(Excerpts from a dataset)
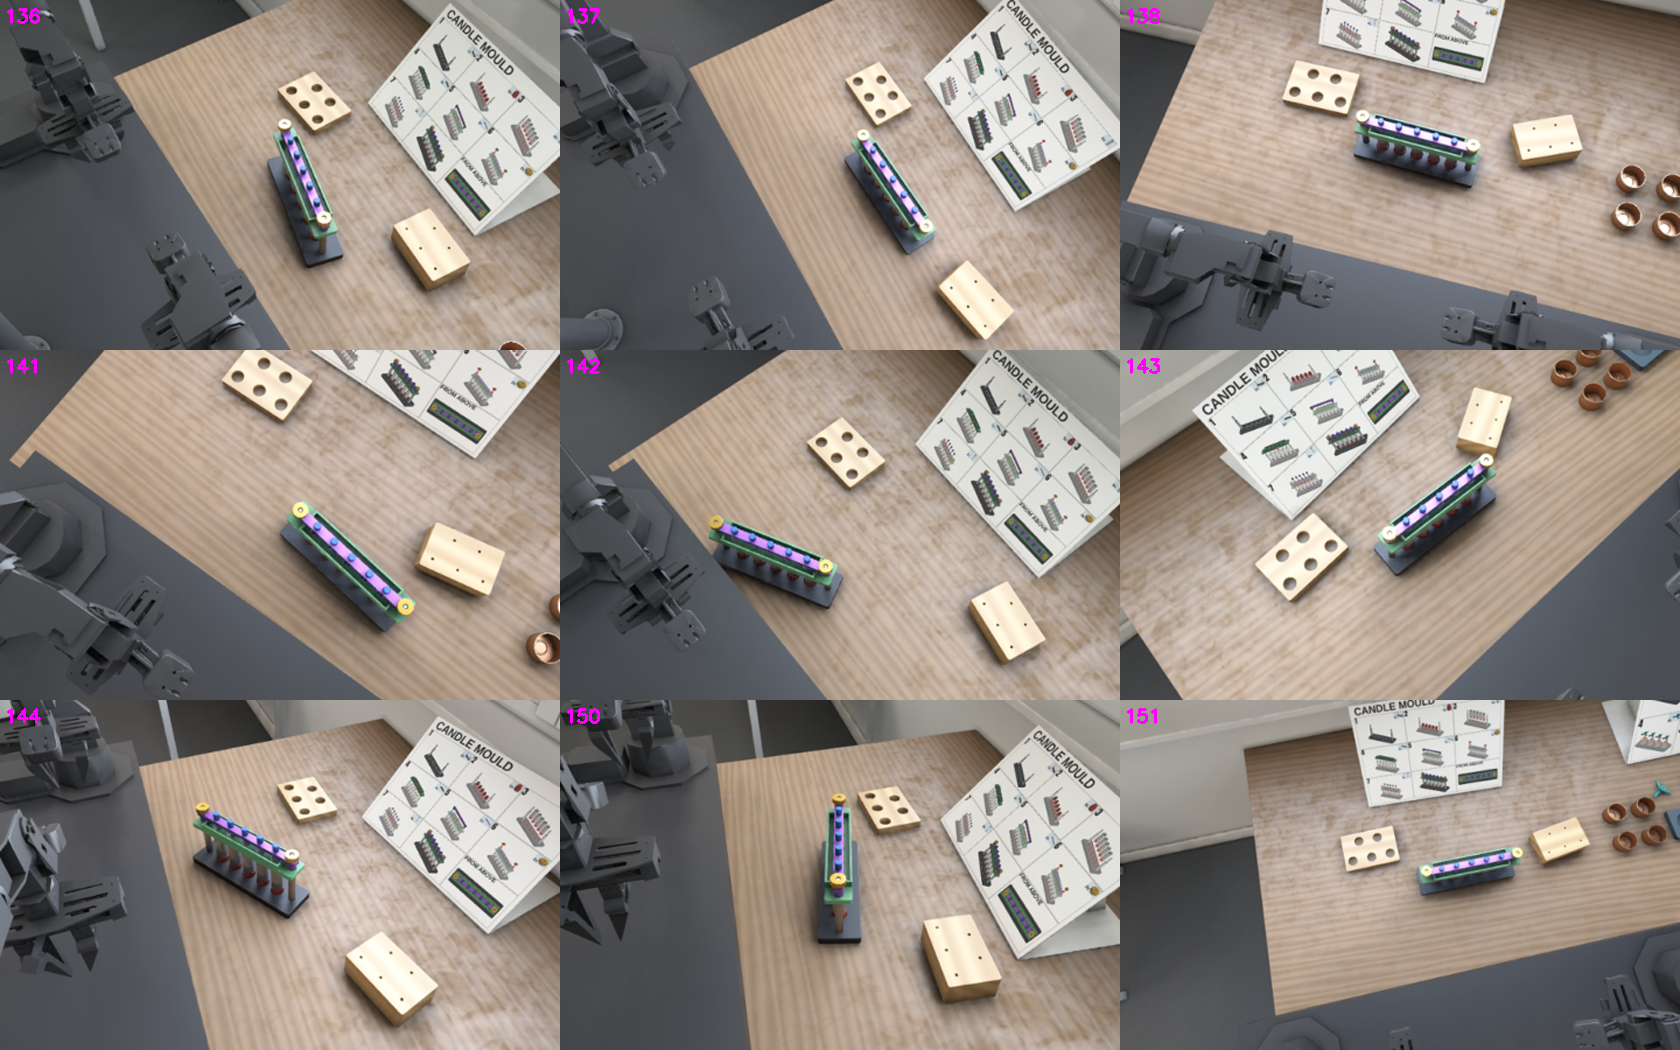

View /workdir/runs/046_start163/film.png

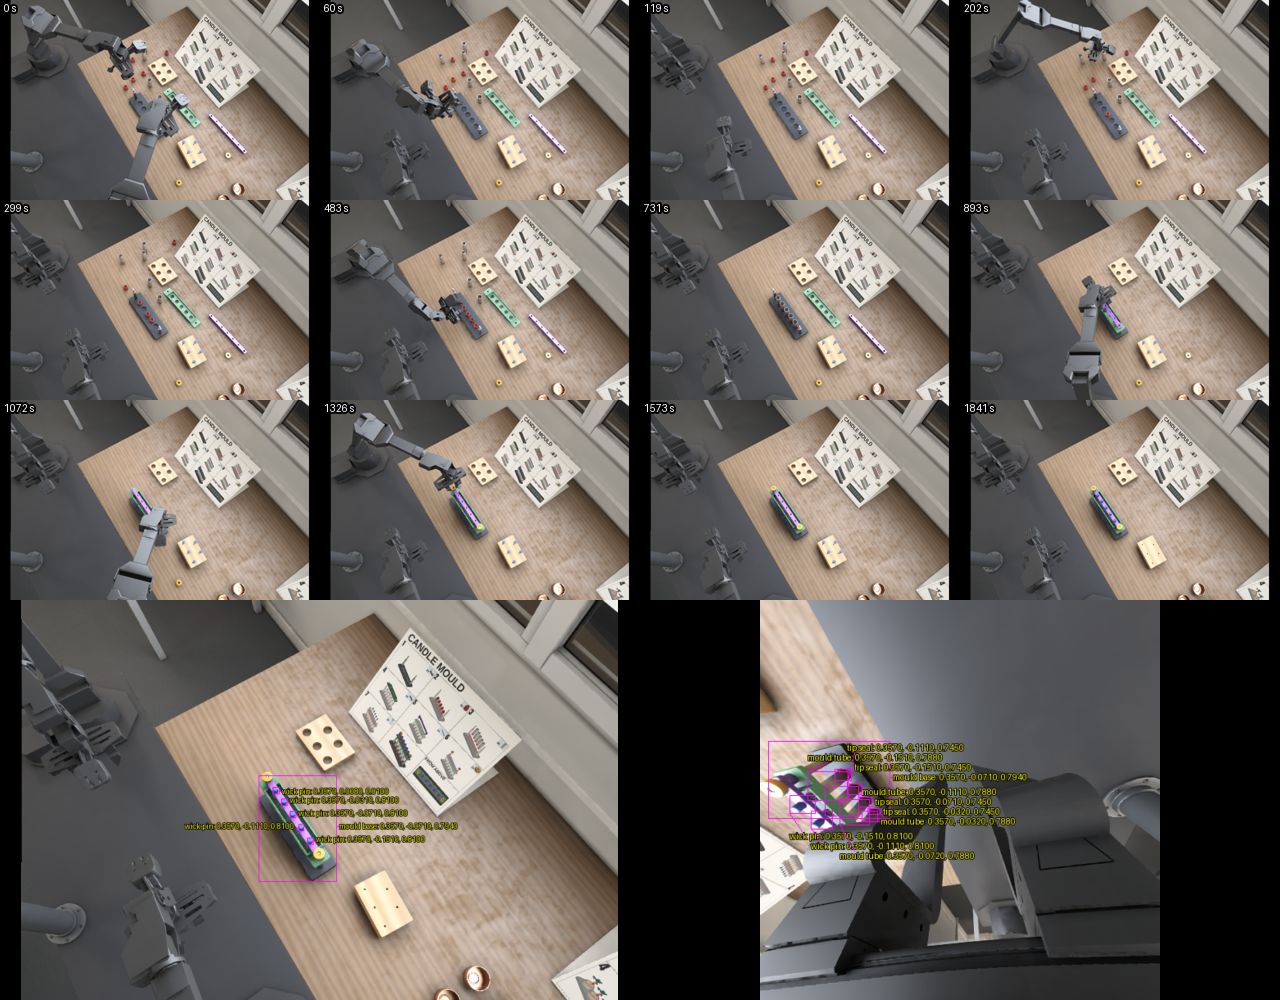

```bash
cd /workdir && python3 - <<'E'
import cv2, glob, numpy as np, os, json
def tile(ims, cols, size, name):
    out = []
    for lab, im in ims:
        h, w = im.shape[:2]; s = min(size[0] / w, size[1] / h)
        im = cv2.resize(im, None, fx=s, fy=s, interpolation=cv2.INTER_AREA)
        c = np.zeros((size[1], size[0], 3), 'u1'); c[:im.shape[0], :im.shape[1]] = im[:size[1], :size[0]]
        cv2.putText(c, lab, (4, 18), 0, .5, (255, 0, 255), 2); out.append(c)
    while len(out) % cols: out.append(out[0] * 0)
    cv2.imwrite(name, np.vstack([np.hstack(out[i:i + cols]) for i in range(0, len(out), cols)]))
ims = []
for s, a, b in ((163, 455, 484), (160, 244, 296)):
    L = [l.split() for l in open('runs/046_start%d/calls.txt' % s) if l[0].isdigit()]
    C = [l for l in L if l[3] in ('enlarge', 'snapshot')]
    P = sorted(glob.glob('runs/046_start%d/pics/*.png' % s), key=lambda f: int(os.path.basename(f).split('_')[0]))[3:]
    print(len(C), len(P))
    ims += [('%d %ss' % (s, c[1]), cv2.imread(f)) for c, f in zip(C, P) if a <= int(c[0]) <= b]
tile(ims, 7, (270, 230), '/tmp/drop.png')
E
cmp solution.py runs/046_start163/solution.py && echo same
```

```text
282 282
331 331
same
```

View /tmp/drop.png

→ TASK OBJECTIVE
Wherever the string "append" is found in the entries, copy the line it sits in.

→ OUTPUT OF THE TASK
        cv2.putText(c, lab, (4, 18), 0, .5, (255, 0, 255), 2); out.append(c)
    while len(out) % cols: out.append(out[0] * 0)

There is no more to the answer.